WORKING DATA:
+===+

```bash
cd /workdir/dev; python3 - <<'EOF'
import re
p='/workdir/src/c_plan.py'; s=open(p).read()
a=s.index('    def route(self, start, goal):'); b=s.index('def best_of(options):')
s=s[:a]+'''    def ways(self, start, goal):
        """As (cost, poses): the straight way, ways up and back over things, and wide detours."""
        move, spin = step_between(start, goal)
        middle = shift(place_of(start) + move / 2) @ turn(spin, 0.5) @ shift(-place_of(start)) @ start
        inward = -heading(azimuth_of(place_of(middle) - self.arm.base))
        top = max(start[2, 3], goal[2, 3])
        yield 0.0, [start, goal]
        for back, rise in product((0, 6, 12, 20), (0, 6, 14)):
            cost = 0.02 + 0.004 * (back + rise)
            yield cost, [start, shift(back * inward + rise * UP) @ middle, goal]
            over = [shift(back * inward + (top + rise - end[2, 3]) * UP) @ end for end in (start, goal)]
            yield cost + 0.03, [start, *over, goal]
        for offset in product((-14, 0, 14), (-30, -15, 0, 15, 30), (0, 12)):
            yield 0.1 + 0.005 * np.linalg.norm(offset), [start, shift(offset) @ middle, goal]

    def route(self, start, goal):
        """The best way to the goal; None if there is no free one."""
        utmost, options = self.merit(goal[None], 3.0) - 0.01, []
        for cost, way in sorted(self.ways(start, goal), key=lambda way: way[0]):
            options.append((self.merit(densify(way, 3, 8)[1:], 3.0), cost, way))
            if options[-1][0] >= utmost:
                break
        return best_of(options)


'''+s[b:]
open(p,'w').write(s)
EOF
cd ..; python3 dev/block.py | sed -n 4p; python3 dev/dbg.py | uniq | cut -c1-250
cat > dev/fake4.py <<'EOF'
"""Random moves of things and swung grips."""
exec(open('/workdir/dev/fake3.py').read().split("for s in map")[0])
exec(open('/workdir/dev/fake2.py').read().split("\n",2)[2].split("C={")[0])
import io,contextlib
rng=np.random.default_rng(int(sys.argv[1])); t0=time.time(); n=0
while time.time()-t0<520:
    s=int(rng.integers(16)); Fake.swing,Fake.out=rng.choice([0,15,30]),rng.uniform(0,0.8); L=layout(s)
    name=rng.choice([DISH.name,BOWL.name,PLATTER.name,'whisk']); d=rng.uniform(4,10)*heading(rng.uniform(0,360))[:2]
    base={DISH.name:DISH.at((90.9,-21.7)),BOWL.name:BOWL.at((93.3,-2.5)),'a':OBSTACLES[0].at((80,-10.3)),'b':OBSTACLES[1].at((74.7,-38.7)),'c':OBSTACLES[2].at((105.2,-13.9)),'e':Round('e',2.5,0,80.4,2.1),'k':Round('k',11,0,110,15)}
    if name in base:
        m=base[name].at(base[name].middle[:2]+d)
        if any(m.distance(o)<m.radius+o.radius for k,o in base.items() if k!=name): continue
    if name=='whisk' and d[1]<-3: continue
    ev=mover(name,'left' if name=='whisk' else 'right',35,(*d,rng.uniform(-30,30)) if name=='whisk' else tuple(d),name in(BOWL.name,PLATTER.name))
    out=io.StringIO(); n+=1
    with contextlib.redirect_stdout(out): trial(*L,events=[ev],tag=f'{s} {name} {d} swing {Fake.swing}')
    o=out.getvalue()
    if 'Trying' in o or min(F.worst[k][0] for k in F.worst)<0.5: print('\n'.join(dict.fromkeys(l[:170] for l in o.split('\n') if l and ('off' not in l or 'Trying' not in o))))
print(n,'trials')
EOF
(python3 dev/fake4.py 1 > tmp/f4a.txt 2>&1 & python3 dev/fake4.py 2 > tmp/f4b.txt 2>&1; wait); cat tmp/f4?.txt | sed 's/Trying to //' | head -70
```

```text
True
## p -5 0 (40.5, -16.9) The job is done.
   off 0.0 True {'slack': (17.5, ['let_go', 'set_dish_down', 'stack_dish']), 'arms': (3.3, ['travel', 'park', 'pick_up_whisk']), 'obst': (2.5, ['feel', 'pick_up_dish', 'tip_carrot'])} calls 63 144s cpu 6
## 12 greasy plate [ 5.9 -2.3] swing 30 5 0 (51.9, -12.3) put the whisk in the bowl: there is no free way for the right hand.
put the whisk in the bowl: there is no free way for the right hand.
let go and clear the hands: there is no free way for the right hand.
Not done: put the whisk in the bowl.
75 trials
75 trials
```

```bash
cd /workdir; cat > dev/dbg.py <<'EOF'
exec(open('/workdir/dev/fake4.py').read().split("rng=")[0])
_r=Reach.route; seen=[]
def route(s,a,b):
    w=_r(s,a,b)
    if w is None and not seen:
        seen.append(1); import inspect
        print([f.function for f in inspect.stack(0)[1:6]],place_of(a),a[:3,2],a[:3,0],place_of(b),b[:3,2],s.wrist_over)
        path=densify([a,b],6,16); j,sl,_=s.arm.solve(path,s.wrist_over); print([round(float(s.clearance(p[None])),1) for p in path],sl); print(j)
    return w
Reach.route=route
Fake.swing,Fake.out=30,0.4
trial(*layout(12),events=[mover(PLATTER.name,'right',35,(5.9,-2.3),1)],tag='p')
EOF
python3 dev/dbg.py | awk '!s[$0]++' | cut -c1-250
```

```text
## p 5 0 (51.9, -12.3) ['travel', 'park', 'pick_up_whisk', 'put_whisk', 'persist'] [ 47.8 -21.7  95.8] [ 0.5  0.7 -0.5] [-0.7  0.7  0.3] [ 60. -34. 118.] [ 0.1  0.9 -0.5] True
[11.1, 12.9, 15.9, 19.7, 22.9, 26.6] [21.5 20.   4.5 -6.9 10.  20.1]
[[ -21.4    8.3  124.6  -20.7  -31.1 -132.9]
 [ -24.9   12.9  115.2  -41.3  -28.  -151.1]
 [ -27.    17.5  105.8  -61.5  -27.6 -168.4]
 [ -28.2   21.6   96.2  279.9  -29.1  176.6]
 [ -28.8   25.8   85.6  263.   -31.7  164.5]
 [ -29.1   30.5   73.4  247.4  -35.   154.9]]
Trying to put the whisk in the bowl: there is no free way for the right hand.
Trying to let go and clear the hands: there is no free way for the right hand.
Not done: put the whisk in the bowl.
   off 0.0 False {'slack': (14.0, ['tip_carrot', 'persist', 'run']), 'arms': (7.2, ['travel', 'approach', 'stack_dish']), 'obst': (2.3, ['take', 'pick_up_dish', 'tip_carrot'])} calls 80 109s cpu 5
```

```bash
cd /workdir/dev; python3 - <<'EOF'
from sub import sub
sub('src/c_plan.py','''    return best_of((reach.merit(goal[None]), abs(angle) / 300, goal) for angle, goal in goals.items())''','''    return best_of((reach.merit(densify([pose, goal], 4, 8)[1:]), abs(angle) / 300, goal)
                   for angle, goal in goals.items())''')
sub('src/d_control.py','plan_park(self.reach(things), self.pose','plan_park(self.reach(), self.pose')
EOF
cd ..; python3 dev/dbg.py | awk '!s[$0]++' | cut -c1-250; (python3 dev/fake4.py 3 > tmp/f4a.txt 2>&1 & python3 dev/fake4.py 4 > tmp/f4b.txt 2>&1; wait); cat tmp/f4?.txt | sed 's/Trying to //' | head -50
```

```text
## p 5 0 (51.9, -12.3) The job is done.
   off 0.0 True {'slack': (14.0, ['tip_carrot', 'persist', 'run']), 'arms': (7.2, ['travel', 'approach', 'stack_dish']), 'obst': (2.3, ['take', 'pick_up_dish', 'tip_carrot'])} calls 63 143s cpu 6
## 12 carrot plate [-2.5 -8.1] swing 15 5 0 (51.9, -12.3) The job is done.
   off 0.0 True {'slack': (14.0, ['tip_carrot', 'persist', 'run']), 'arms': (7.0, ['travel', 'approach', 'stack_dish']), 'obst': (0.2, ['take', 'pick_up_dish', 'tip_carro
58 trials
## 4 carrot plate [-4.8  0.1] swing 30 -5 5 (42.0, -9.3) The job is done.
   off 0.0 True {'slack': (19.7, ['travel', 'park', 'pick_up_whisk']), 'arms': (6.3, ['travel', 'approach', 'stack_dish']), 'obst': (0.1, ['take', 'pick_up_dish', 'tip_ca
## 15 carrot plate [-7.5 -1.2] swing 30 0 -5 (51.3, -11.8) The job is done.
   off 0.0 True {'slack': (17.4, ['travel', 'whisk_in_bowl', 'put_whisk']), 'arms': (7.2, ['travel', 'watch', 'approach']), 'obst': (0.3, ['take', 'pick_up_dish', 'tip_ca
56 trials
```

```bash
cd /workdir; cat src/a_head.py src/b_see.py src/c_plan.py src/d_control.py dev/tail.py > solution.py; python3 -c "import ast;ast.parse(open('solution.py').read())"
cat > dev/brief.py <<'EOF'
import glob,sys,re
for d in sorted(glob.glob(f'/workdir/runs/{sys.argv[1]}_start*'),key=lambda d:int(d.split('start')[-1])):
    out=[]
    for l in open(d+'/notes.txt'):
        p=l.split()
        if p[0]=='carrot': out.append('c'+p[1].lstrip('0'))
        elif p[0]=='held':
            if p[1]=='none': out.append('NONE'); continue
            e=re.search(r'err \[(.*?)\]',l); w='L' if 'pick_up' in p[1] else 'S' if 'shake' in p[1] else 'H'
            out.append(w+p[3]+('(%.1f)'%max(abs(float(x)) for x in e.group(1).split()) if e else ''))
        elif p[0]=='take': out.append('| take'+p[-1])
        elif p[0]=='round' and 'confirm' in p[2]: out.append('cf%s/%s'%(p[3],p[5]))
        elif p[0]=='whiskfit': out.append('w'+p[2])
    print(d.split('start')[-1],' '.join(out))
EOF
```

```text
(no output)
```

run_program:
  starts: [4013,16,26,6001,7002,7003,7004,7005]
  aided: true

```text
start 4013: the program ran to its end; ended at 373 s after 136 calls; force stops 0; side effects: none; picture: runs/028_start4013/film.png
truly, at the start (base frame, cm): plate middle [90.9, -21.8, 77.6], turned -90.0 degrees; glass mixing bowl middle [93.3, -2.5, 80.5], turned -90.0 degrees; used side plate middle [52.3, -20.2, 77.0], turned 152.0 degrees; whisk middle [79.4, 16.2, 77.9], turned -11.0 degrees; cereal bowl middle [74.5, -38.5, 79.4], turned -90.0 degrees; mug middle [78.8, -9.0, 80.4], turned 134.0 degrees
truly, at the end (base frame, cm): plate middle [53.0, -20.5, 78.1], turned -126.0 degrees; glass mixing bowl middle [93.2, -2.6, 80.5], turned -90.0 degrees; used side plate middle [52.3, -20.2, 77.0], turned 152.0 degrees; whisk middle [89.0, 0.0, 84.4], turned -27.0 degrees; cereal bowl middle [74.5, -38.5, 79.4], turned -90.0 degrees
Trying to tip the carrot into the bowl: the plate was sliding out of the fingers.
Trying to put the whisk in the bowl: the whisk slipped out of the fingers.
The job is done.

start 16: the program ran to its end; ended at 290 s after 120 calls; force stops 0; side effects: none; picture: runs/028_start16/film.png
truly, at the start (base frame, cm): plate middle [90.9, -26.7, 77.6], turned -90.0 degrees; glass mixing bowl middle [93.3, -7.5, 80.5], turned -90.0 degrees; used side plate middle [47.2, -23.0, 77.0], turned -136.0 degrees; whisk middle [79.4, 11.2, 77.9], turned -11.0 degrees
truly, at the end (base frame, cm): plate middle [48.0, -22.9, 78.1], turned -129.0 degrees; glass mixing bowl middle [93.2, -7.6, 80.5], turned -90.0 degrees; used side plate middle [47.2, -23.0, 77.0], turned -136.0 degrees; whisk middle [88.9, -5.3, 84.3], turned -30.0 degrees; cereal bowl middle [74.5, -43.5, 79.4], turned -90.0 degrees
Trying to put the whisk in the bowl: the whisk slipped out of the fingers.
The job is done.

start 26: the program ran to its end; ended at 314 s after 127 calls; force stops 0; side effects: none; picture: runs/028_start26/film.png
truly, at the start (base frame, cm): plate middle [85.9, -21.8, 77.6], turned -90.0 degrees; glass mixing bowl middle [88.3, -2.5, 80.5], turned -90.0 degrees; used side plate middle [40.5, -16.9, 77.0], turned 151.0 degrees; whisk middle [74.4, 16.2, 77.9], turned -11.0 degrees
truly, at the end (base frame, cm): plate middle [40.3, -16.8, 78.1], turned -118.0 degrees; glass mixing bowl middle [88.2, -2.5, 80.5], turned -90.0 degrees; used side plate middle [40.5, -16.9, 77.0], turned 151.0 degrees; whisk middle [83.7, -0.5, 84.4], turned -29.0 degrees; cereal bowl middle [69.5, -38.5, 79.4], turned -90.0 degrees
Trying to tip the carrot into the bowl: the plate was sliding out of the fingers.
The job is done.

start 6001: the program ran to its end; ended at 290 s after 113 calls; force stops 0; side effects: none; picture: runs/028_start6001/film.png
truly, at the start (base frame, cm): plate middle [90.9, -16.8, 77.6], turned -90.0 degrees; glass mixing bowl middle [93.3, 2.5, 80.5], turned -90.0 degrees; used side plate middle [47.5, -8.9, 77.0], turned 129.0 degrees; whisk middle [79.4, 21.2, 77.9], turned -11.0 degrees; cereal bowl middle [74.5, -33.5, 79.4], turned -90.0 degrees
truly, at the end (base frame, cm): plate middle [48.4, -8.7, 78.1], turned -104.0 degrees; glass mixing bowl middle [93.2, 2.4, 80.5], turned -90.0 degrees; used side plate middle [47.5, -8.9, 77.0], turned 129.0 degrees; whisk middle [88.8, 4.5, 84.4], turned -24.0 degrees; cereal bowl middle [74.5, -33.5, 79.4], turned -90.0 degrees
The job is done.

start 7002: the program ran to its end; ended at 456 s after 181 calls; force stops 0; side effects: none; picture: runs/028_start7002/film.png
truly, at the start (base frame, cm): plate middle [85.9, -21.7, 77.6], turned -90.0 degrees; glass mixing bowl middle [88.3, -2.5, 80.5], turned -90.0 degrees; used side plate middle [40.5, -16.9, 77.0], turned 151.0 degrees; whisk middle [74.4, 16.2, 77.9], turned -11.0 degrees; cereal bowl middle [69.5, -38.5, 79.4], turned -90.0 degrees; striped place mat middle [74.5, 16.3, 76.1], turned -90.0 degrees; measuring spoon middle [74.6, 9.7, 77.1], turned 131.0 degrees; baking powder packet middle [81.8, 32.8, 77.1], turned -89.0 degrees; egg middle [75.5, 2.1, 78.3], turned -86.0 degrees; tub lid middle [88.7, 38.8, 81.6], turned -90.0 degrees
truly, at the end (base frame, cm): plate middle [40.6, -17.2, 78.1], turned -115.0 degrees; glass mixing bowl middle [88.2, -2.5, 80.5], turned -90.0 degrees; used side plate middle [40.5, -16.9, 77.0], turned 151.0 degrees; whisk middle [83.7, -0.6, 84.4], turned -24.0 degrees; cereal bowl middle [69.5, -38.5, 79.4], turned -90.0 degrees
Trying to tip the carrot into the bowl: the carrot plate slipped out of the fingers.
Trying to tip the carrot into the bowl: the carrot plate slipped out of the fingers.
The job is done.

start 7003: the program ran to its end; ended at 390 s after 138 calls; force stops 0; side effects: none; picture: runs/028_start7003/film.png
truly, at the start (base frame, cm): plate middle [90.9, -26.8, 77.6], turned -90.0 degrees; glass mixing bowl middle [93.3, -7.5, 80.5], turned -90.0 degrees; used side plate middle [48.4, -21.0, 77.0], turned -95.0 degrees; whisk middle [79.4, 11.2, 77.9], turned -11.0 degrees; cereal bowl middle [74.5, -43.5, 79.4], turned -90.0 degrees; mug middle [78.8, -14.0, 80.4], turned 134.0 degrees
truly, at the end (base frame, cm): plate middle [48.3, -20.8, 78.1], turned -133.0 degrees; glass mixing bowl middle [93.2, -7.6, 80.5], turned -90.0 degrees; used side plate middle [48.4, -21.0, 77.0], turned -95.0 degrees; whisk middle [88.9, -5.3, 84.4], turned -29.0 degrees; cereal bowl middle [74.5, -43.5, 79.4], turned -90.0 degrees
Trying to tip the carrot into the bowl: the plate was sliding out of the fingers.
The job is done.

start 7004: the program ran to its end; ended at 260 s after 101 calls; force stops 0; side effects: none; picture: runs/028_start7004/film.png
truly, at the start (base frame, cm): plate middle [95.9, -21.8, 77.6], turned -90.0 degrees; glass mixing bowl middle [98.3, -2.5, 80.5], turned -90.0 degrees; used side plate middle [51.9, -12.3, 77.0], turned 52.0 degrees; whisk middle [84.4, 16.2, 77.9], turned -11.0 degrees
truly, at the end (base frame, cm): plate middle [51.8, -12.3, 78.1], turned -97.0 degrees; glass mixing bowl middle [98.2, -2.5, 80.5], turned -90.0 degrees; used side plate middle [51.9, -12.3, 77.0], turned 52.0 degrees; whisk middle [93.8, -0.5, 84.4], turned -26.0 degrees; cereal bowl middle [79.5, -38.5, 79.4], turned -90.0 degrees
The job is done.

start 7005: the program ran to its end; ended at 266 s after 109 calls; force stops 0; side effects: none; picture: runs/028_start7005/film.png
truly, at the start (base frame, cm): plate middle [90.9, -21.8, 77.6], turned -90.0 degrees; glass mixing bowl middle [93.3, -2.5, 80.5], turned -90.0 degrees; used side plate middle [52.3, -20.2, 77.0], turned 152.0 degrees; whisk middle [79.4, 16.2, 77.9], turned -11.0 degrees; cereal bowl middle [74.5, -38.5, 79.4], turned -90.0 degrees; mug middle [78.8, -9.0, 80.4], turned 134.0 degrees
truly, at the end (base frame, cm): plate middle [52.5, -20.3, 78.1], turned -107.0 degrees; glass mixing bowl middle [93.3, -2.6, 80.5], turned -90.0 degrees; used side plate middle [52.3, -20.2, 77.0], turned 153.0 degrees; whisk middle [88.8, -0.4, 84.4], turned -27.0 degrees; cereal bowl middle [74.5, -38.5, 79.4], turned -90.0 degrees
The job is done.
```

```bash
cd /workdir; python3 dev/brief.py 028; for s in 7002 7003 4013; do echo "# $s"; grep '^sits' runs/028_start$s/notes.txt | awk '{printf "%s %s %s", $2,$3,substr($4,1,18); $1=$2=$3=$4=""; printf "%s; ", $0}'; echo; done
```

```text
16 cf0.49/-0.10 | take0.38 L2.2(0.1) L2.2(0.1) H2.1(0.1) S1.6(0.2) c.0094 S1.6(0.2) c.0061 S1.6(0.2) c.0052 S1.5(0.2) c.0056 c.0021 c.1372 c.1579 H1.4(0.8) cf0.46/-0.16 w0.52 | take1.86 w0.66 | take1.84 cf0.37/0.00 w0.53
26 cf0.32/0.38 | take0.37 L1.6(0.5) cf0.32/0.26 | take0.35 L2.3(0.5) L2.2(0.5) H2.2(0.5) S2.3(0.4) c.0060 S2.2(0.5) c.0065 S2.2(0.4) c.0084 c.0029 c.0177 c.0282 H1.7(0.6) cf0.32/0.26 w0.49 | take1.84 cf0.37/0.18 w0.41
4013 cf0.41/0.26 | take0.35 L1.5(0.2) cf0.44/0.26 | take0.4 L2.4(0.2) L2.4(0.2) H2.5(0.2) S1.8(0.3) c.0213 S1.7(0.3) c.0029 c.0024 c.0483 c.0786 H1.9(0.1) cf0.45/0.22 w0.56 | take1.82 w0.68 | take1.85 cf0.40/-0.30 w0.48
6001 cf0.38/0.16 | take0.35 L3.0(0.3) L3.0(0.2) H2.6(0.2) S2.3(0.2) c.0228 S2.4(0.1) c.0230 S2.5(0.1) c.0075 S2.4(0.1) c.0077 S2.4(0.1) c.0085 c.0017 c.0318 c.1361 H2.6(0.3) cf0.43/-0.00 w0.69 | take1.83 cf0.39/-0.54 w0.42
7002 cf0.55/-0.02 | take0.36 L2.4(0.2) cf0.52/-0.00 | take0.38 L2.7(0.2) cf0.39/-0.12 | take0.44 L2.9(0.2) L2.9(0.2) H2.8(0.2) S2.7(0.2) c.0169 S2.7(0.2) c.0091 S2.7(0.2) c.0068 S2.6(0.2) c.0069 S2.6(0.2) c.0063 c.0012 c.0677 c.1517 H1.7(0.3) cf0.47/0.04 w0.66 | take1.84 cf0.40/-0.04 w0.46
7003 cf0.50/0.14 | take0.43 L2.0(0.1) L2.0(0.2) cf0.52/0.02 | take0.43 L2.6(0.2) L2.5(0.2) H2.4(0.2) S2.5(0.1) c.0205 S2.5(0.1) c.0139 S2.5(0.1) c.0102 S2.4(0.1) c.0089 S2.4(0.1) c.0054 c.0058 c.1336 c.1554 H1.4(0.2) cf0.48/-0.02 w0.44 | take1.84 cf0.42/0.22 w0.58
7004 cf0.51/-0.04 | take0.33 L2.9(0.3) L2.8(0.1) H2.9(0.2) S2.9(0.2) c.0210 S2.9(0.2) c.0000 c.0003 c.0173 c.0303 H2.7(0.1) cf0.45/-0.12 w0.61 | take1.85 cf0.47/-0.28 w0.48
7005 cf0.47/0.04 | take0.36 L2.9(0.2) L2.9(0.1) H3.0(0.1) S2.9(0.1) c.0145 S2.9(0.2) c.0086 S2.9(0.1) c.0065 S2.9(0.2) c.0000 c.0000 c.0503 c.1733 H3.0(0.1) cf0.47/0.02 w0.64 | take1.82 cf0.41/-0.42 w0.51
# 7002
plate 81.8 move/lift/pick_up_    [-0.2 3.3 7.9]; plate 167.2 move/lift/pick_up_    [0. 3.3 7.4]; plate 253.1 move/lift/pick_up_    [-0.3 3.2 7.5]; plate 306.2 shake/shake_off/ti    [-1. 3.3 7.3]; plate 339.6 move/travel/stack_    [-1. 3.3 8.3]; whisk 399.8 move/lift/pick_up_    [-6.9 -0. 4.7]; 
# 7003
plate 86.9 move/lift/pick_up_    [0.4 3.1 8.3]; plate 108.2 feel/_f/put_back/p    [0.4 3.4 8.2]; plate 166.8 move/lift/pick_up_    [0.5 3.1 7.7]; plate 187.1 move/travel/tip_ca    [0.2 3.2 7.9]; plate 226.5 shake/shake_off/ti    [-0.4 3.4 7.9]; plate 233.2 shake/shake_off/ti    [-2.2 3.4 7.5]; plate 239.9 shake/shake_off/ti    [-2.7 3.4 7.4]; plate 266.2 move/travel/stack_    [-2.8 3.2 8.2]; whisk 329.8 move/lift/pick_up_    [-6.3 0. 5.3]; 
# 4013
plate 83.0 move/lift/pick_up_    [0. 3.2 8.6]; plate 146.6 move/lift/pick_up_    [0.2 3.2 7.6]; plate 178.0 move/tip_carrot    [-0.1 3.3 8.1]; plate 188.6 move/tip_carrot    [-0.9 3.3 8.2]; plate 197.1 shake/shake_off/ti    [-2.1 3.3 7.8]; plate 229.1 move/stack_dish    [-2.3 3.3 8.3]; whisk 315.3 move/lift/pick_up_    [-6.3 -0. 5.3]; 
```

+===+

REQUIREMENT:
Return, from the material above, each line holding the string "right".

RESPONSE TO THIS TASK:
    ev=mover(name,'left' if name=='whisk' else 'right',35,(*d,rng.uniform(-30,30)) if name=='whisk' else tuple(d),name in(BOWL.name,PLATTER.name))
## 12 greasy plate [ 5.9 -2.3] swing 30 5 0 (51.9, -12.3) put the whisk in the bowl: there is no free way for the right hand.
put the whisk in the bowl: there is no free way for the right hand.
let go and clear the hands: there is no free way for the right hand.
trial(*layout(12),events=[mover(PLATTER.name,'right',35,(5.9,-2.3),1)],tag='p')
Trying to put the whisk in the bowl: there is no free way for the right hand.
Trying to let go and clear the hands: there is no free way for the right hand.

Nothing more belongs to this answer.